If excessive consumerism goes down in history as a disease, you can bet our habit of getting rid of computers we've had for only two years or so will be considered a fairly vile symptom. All around the world landfills are overflowing with fully functional computers we've prematurely trashed. There's even an anti-environmental, underground economy of e-waste that sends our junked computers to the third world for disposal. Thankfully all of this is avoidable. Here's how to give your device a long life—and an Earth-friendly afterlife.
One of the main reasons people replace their PCs is they feel they are too slow to be useful. Many believe their machines lose speed as a matter of course as they age. There's some truth to this, but usually it's not the physical apparatus that's at fault; the problem is the software.
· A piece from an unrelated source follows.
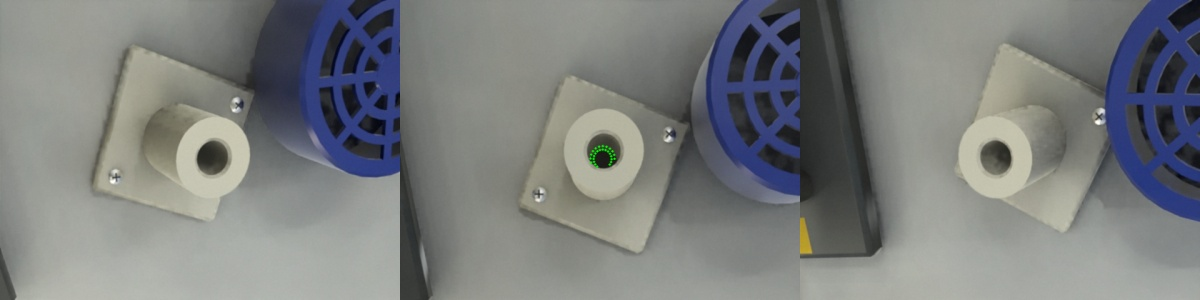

This is particularly true of Microsoft products, which are vulnerable to a variety of spyware and viruses that can seriously bog down a system.
The best thing you can do to give new life to a sluggish computer is to dig out your old operating system and utility discs, and do a complete reinstall. If you haven't done this for years, you'll be amazed at how much faster your machine becomes. Sure, your ten-year-old Dell might not keep pace with your new dual-core Macbook Pro, but it'll still be running much better.
New Operating System
Not impressed with the improved swiftness of your system after a reinstall? The reason may be that old PCs usually come with outdated versions of Windows that run better on old hardware than new, and these old versions often lack support for up-to-date security software such as firewalls and anti-virus programs.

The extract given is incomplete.